Since the launch of the PMB field in the early 1990s, there has been significant skepticism that a PMB product was ever going to be developed; this has now been done. The lingering criticism of the PMB field is the lack of approved human products in major biologic categories after more than 25 years of active research and development. To date, ELELYSO™ is the only PMB that has been approved by the FDA, and outside the compassionate use of ZMapp™ in human patients, no plant-made mAbs or vaccines have yet been licensed as pharmaceutical products for human use, albeit a plant-made mAb (CaroRx) that prevents adhesion of decay-causing bacteria to the tooth surface was approved as a medical device. The previous lack of a clear approval pathway is partially responsible, as the novelty and complexity of this technology caused uncertainty and confusion on how PMBs would fit into the regulatory agencies’ structured framework for biologics. The approval of ELELYSO™ by the FDA has paved a clear regulatory pathway specific for PMBs, especially for those derived from cultured plant cells, and should also streamline the approval of several whole-plant-made mAbs and vaccines that have shown safety and efficacy in human clinical trials³⁰. The past uncertain regulatory environment also contributed to the decision by large pharmaceutical companies to forego PMBs. The recent progress made in the PMB field has, however, slowly warmed up their interests in the PMBs themselves or their production technologies.
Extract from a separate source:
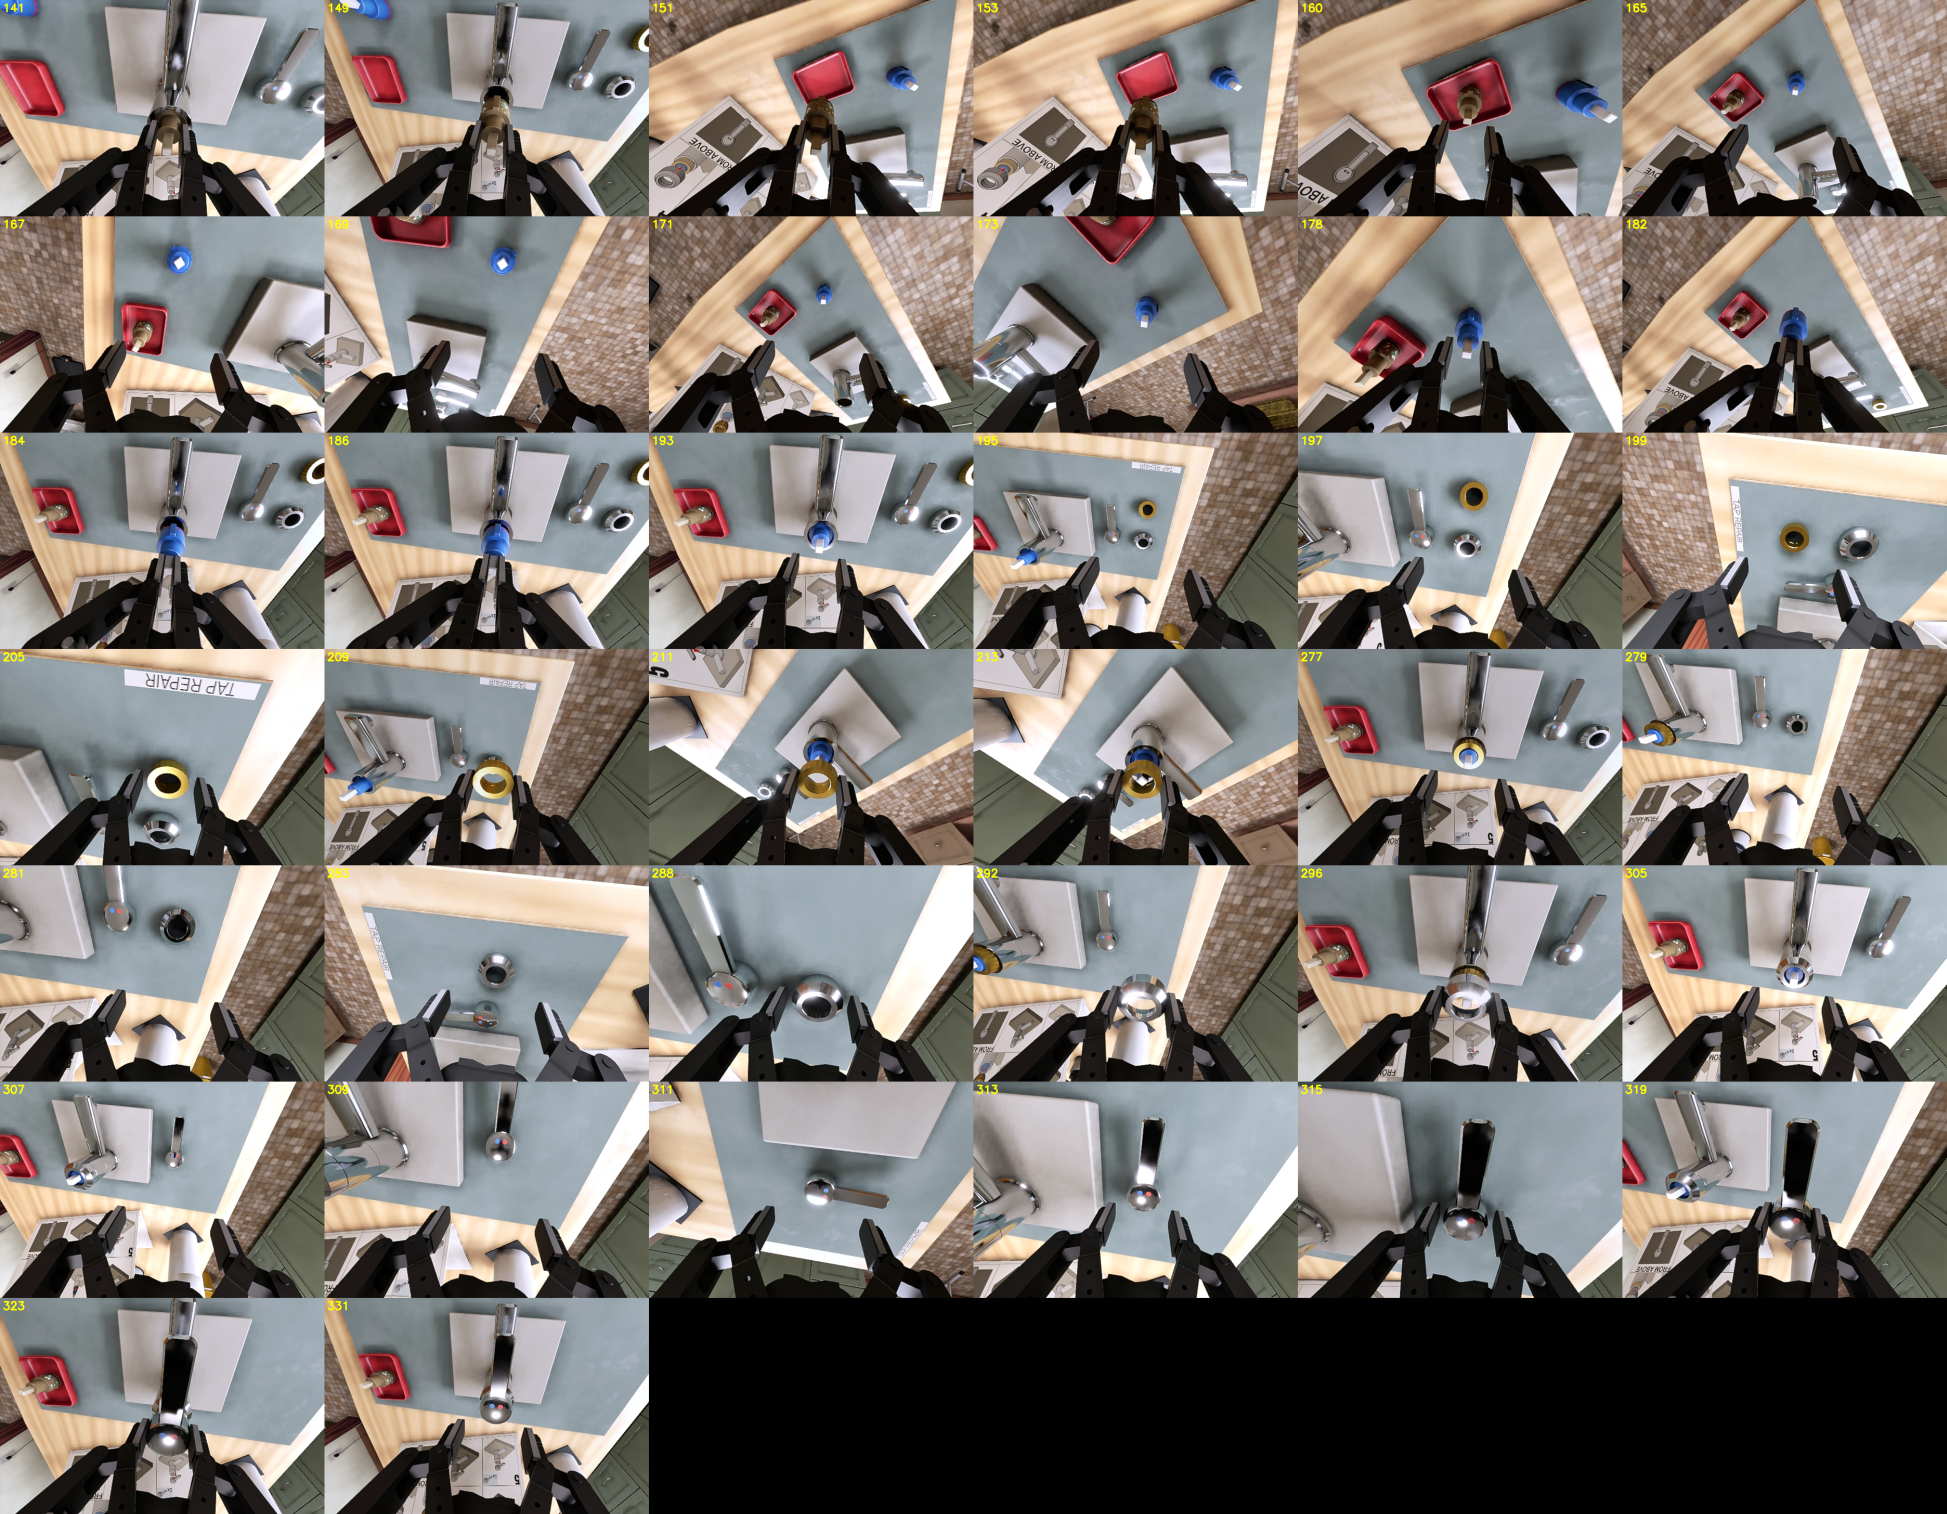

For example, Pfizer entered into an agreement to license the worldwide rights for commercializing ELELYSO™. Other pharmaceutical companies have also begun to show interest in PMBs through buyouts and partnerships³¹. The encouraging story of ZMapp™ has also sparked new interests and promoted several large government investments to expand the capacity of producing biologics from plants under current Good Manufacturing Practice (cGMP) regulations^30,32.

Conclusions

Plant production systems not only offer the traditional advantages of proper eukaryotic protein modification, low costs, high scalability, and increased safety but also allow the production of biologics at unprecedented speed to control potential pandemics or with specific post-translational modifications for superior potency or safety. These advantages make plants a superior alternative production system for biologic production. However, it is unlikely that plants will replace mammalian cells as the primary host for biologic production in the foreseeable future. Instead, plant-based systems will likely have a broad range of special niches for the production of specific biologics. Plants would be a system of choice to produce biosimilars because of their large capacity to rapidly generate biologics at low cost, the ability to easily incorporate post-translational modifications, and their low contamination risks with animal or human pathogens. For similar reasons, plants also offer an optimal system to produce biologics requiring extraordinarily large-quantity production that have relatively low profit margins. Plants will also be essential for producing safer and more effective biobetters due to the flexibility of producing biologics with specific and homogeneous mammalian glycoforms that cannot currently be easily produced by other cell culture systems. For the ultimate adoption and success of PMB technologies, it is crucial to overcome the scalability issue in downstream processing and vastly expand the approval pipeline of plant-made proteins in several key classes of biologics, such as mAbs and vaccines, within the next decade. Overall, the favorable outcome with ZMapp™ and the involvement of big pharma are promising signs and a harbinger of new optimism for the PMB field.

Abbreviations

PMBs, plant-made biologics; mAb, monoclonal antibody; VLP, virus-like particle; HA, hemagglutinin; GCD, glucocerebrosidase; FDA, US Food and Drug Administration; cGMP, good manufacturing practice.